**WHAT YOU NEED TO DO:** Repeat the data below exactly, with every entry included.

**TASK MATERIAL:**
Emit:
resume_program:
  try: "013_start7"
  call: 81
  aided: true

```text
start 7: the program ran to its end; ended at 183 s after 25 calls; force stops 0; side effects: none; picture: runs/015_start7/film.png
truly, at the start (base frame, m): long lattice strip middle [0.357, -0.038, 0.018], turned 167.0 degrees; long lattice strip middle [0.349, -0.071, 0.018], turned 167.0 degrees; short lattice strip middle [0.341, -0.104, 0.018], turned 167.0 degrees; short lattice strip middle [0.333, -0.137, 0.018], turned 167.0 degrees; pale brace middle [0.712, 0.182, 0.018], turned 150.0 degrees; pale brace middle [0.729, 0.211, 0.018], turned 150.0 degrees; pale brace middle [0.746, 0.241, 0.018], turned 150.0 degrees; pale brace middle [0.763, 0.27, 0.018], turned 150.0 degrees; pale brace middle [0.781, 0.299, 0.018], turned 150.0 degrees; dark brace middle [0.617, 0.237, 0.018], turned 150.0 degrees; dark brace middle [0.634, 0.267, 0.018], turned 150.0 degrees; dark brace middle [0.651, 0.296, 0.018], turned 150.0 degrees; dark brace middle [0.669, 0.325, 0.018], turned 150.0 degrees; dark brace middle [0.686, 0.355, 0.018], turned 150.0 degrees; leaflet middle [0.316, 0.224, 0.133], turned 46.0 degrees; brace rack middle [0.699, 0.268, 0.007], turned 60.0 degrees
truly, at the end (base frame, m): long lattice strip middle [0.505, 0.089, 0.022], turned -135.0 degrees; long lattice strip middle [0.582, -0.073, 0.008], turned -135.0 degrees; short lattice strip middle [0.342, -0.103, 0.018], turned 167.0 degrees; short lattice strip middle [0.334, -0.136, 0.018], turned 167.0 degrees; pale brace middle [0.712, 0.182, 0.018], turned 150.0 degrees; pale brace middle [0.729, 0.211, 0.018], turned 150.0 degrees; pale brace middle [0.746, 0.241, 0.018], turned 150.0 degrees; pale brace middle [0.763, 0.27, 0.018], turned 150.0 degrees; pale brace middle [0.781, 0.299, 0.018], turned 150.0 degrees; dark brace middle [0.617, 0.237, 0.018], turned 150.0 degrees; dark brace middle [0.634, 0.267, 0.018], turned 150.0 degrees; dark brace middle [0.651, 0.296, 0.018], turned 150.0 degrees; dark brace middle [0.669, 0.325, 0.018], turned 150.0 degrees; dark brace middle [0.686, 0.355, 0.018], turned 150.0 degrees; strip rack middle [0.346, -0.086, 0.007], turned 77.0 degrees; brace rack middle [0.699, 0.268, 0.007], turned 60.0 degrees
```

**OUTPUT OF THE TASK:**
Emit:
resume_program:
  try: "013_start7"
  call: 81
  aided: true

```text
start 7: the program ran to its end; ended at 183 s after 25 calls; force stops 0; side effects: none; picture: runs/015_start7/film.png
truly, at the start (base frame, m): long lattice strip middle [0.357, -0.038, 0.018], turned 167.0 degrees; long lattice strip middle [0.349, -0.071, 0.018], turned 167.0 degrees; short lattice strip middle [0.341, -0.104, 0.018], turned 167.0 degrees; short lattice strip middle [0.333, -0.137, 0.018], turned 167.0 degrees; pale brace middle [0.712, 0.182, 0.018], turned 150.0 degrees; pale brace middle [0.729, 0.211, 0.018], turned 150.0 degrees; pale brace middle [0.746, 0.241, 0.018], turned 150.0 degrees; pale brace middle [0.763, 0.27, 0.018], turned 150.0 degrees; pale brace middle [0.781, 0.299, 0.018], turned 150.0 degrees; dark brace middle [0.617, 0.237, 0.018], turned 150.0 degrees; dark brace middle [0.634, 0.267, 0.018], turned 150.0 degrees; dark brace middle [0.651, 0.296, 0.018], turned 150.0 degrees; dark brace middle [0.669, 0.325, 0.018], turned 150.0 degrees; dark brace middle [0.686, 0.355, 0.018], turned 150.0 degrees; leaflet middle [0.316, 0.224, 0.133], turned 46.0 degrees; brace rack middle [0.699, 0.268, 0.007], turned 60.0 degrees
truly, at the end (base frame, m): long lattice strip middle [0.505, 0.089, 0.022], turned -135.0 degrees; long lattice strip middle [0.582, -0.073, 0.008], turned -135.0 degrees; short lattice strip middle [0.342, -0.103, 0.018], turned 167.0 degrees; short lattice strip middle [0.334, -0.136, 0.018], turned 167.0 degrees; pale brace middle [0.712, 0.182, 0.018], turned 150.0 degrees; pale brace middle [0.729, 0.211, 0.018], turned 150.0 degrees; pale brace middle [0.746, 0.241, 0.018], turned 150.0 degrees; pale brace middle [0.763, 0.27, 0.018], turned 150.0 degrees; pale brace middle [0.781, 0.299, 0.018], turned 150.0 degrees; dark brace middle [0.617, 0.237, 0.018], turned 150.0 degrees; dark brace middle [0.634, 0.267, 0.018], turned 150.0 degrees; dark brace middle [0.651, 0.296, 0.018], turned 150.0 degrees; dark brace middle [0.669, 0.325, 0.018], turned 150.0 degrees; dark brace middle [0.686, 0.355, 0.018], turned 150.0 degrees; strip rack middle [0.346, -0.086, 0.007], turned 77.0 degrees; brace rack middle [0.699, 0.268, 0.007], turned 60.0 degrees
```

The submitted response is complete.